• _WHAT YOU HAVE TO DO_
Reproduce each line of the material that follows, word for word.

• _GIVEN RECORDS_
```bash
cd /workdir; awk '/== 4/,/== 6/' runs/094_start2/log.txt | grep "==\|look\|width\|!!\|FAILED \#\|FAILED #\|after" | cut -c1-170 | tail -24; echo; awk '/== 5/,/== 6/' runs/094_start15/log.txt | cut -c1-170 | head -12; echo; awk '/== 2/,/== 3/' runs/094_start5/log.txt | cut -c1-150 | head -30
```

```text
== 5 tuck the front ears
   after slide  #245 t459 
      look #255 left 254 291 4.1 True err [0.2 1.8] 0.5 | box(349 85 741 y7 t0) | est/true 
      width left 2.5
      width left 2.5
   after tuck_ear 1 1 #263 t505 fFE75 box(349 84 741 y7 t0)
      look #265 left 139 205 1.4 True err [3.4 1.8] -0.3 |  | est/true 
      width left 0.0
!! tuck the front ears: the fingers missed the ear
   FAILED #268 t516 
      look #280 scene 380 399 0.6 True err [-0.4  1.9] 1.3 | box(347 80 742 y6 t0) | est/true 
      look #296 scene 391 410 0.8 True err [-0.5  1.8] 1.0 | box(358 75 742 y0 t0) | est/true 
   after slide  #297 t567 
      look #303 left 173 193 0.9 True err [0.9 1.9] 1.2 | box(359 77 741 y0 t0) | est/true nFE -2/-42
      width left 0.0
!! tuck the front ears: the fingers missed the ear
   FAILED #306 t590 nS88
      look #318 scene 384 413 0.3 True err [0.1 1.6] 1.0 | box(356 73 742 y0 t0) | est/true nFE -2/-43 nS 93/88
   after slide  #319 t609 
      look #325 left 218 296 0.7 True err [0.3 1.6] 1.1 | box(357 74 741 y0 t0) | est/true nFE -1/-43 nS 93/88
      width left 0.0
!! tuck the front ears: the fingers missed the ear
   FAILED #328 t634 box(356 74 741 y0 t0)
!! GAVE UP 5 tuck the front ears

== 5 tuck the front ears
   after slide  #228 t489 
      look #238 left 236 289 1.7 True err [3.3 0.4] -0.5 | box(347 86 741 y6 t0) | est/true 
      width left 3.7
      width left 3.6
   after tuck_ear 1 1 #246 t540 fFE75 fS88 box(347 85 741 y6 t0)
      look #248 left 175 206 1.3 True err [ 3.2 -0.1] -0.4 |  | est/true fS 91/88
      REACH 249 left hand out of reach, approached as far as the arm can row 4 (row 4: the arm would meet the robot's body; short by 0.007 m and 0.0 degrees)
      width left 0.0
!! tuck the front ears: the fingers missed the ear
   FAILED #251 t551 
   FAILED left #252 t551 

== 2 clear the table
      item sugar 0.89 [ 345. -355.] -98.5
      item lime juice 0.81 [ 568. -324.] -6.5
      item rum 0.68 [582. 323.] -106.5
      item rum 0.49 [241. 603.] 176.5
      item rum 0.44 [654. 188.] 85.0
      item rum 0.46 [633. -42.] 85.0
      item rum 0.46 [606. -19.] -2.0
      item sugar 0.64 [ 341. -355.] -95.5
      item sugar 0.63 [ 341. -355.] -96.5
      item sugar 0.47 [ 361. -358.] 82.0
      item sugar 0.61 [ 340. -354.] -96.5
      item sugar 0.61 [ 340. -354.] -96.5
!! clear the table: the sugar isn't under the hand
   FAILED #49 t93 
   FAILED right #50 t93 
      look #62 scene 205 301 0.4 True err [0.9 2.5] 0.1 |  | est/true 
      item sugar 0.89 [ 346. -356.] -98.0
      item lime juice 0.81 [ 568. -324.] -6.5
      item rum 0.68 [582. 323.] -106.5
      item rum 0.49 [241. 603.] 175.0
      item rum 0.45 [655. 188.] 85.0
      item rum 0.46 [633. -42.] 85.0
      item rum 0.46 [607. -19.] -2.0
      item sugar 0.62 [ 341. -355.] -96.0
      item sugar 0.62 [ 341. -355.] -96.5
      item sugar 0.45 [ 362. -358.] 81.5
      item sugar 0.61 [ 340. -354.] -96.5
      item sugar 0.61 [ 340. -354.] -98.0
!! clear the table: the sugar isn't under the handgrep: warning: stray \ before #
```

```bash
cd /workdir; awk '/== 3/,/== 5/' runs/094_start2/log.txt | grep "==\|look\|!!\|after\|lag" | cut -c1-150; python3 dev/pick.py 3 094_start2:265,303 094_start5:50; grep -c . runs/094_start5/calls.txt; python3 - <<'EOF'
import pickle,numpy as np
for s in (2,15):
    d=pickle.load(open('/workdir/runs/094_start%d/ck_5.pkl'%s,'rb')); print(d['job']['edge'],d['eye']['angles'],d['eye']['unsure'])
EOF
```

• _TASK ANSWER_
```bash
cd /workdir; awk '/== 4/,/== 6/' runs/094_start2/log.txt | grep "==\|look\|width\|!!\|FAILED \#\|FAILED #\|after" | cut -c1-170 | tail -24; echo; awk '/== 5/,/== 6/' runs/094_start15/log.txt | cut -c1-170 | head -12; echo; awk '/== 2/,/== 3/' runs/094_start5/log.txt | cut -c1-150 | head -30
```

```text
== 5 tuck the front ears
   after slide  #245 t459 
      look #255 left 254 291 4.1 True err [0.2 1.8] 0.5 | box(349 85 741 y7 t0) | est/true 
      width left 2.5
      width left 2.5
   after tuck_ear 1 1 #263 t505 fFE75 box(349 84 741 y7 t0)
      look #265 left 139 205 1.4 True err [3.4 1.8] -0.3 |  | est/true 
      width left 0.0
!! tuck the front ears: the fingers missed the ear
   FAILED #268 t516 
      look #280 scene 380 399 0.6 True err [-0.4  1.9] 1.3 | box(347 80 742 y6 t0) | est/true 
      look #296 scene 391 410 0.8 True err [-0.5  1.8] 1.0 | box(358 75 742 y0 t0) | est/true 
   after slide  #297 t567 
      look #303 left 173 193 0.9 True err [0.9 1.9] 1.2 | box(359 77 741 y0 t0) | est/true nFE -2/-42
      width left 0.0
!! tuck the front ears: the fingers missed the ear
   FAILED #306 t590 nS88
      look #318 scene 384 413 0.3 True err [0.1 1.6] 1.0 | box(356 73 742 y0 t0) | est/true nFE -2/-43 nS 93/88
   after slide  #319 t609 
      look #325 left 218 296 0.7 True err [0.3 1.6] 1.1 | box(357 74 741 y0 t0) | est/true nFE -1/-43 nS 93/88
      width left 0.0
!! tuck the front ears: the fingers missed the ear
   FAILED #328 t634 box(356 74 741 y0 t0)
!! GAVE UP 5 tuck the front ears

== 5 tuck the front ears
   after slide  #228 t489 
      look #238 left 236 289 1.7 True err [3.3 0.4] -0.5 | box(347 86 741 y6 t0) | est/true 
      width left 3.7
      width left 3.6
   after tuck_ear 1 1 #246 t540 fFE75 fS88 box(347 85 741 y6 t0)
      look #248 left 175 206 1.3 True err [ 3.2 -0.1] -0.4 |  | est/true fS 91/88
      REACH 249 left hand out of reach, approached as far as the arm can row 4 (row 4: the arm would meet the robot's body; short by 0.007 m and 0.0 degrees)
      width left 0.0
!! tuck the front ears: the fingers missed the ear
   FAILED #251 t551 
   FAILED left #252 t551 

== 2 clear the table
      item sugar 0.89 [ 345. -355.] -98.5
      item lime juice 0.81 [ 568. -324.] -6.5
      item rum 0.68 [582. 323.] -106.5
      item rum 0.49 [241. 603.] 176.5
      item rum 0.44 [654. 188.] 85.0
      item rum 0.46 [633. -42.] 85.0
      item rum 0.46 [606. -19.] -2.0
      item sugar 0.64 [ 341. -355.] -95.5
      item sugar 0.63 [ 341. -355.] -96.5
      item sugar 0.47 [ 361. -358.] 82.0
      item sugar 0.61 [ 340. -354.] -96.5
      item sugar 0.61 [ 340. -354.] -96.5
!! clear the table: the sugar isn't under the hand
   FAILED #49 t93 
   FAILED right #50 t93 
      look #62 scene 205 301 0.4 True err [0.9 2.5] 0.1 |  | est/true 
      item sugar 0.89 [ 346. -356.] -98.0
      item lime juice 0.81 [ 568. -324.] -6.5
      item rum 0.68 [582. 323.] -106.5
      item rum 0.49 [241. 603.] 175.0
      item rum 0.45 [655. 188.] 85.0
      item rum 0.46 [633. -42.] 85.0
      item rum 0.46 [607. -19.] -2.0
      item sugar 0.62 [ 341. -355.] -96.0
      item sugar 0.62 [ 341. -355.] -96.5
      item sugar 0.45 [ 362. -358.] 81.5
      item sugar 0.61 [ 340. -354.] -96.5
      item sugar 0.61 [ 340. -354.] -98.0
!! clear the table: the sugar isn't under the handgrep: warning: stray \ before #
```

```bash
cd /workdir; awk '/== 3/,/== 5/' runs/094_start2/log.txt | grep "==\|look\|!!\|after\|lag" | cut -c1-150; python3 dev/pick.py 3 094_start2:265,303 094_start5:50; grep -c . runs/094_start5/calls.txt; python3 - <<'EOF'
import pickle,numpy as np
for s in (2,15):
    d=pickle.load(open('/workdir/runs/094_start%d/ck_5.pkl'%s,'rb')); print(d['job']['edge'],d['eye']['angles'],d['eye']['unsure'])
EOF
```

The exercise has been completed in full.